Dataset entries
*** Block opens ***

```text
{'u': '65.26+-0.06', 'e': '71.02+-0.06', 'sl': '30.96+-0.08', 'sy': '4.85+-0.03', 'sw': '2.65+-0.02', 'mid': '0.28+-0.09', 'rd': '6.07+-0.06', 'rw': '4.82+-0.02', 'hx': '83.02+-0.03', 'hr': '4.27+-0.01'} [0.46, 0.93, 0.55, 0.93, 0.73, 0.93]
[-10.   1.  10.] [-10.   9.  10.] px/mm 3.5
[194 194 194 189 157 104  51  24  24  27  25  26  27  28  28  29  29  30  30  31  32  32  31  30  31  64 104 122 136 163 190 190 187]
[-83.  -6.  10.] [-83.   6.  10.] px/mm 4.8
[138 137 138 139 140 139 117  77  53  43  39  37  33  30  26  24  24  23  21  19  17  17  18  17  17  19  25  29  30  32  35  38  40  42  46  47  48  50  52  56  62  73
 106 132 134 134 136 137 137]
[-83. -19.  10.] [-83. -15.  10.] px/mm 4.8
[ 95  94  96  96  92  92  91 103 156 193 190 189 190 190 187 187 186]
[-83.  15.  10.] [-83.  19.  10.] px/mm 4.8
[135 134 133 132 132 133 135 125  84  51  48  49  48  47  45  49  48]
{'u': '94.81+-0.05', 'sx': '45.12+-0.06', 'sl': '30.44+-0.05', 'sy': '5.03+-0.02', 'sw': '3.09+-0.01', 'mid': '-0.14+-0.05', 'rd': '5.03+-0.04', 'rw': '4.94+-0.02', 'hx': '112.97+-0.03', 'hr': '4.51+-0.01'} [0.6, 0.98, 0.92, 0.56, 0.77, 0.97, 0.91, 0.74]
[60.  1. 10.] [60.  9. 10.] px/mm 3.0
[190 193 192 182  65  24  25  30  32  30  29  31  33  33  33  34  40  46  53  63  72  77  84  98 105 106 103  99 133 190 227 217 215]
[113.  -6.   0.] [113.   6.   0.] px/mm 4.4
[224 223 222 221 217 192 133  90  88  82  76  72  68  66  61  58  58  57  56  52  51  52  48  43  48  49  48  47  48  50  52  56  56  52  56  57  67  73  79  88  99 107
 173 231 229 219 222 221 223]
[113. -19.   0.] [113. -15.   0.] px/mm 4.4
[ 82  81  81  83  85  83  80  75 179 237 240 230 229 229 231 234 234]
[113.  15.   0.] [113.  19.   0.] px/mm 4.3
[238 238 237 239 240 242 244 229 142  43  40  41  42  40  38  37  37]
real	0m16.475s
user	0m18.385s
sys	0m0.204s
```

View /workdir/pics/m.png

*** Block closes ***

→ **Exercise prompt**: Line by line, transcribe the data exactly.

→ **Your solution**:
```text
{'u': '65.26+-0.06', 'e': '71.02+-0.06', 'sl': '30.96+-0.08', 'sy': '4.85+-0.03', 'sw': '2.65+-0.02', 'mid': '0.28+-0.09', 'rd': '6.07+-0.06', 'rw': '4.82+-0.02', 'hx': '83.02+-0.03', 'hr': '4.27+-0.01'} [0.46, 0.93, 0.55, 0.93, 0.73, 0.93]
[-10.   1.  10.] [-10.   9.  10.] px/mm 3.5
[194 194 194 189 157 104  51  24  24  27  25  26  27  28  28  29  29  30  30  31  32  32  31  30  31  64 104 122 136 163 190 190 187]
[-83.  -6.  10.] [-83.   6.  10.] px/mm 4.8
[138 137 138 139 140 139 117  77  53  43  39  37  33  30  26  24  24  23  21  19  17  17  18  17  17  19  25  29  30  32  35  38  40  42  46  47  48  50  52  56  62  73
 106 132 134 134 136 137 137]
[-83. -19.  10.] [-83. -15.  10.] px/mm 4.8
[ 95  94  96  96  92  92  91 103 156 193 190 189 190 190 187 187 186]
[-83.  15.  10.] [-83.  19.  10.] px/mm 4.8
[135 134 133 132 132 133 135 125  84  51  48  49  48  47  45  49  48]
{'u': '94.81+-0.05', 'sx': '45.12+-0.06', 'sl': '30.44+-0.05', 'sy': '5.03+-0.02', 'sw': '3.09+-0.01', 'mid': '-0.14+-0.05', 'rd': '5.03+-0.04', 'rw': '4.94+-0.02', 'hx': '112.97+-0.03', 'hr': '4.51+-0.01'} [0.6, 0.98, 0.92, 0.56, 0.77, 0.97, 0.91, 0.74]
[60.  1. 10.] [60.  9. 10.] px/mm 3.0
[190 193 192 182  65  24  25  30  32  30  29  31  33  33  33  34  40  46  53  63  72  77  84  98 105 106 103  99 133 190 227 217 215]
[113.  -6.   0.] [113.   6.   0.] px/mm 4.4
[224 223 222 221 217 192 133  90  88  82  76  72  68  66  61  58  58  57  56  52  51  52  48  43  48  49  48  47  48  50  52  56  56  52  56  57  67  73  79  88  99 107
 173 231 229 219 222 221 223]
[113. -19.   0.] [113. -15.   0.] px/mm 4.4
[ 82  81  81  83  85  83  80  75 179 237 240 230 229 229 231 234 234]
[113.  15.   0.] [113.  19.   0.] px/mm 4.3
[238 238 237 239 240 242 244 229 142  43  40  41  42  40  38  37  37]
real	0m16.475s
user	0m18.385s
sys	0m0.204s
```

View /workdir/pics/m.png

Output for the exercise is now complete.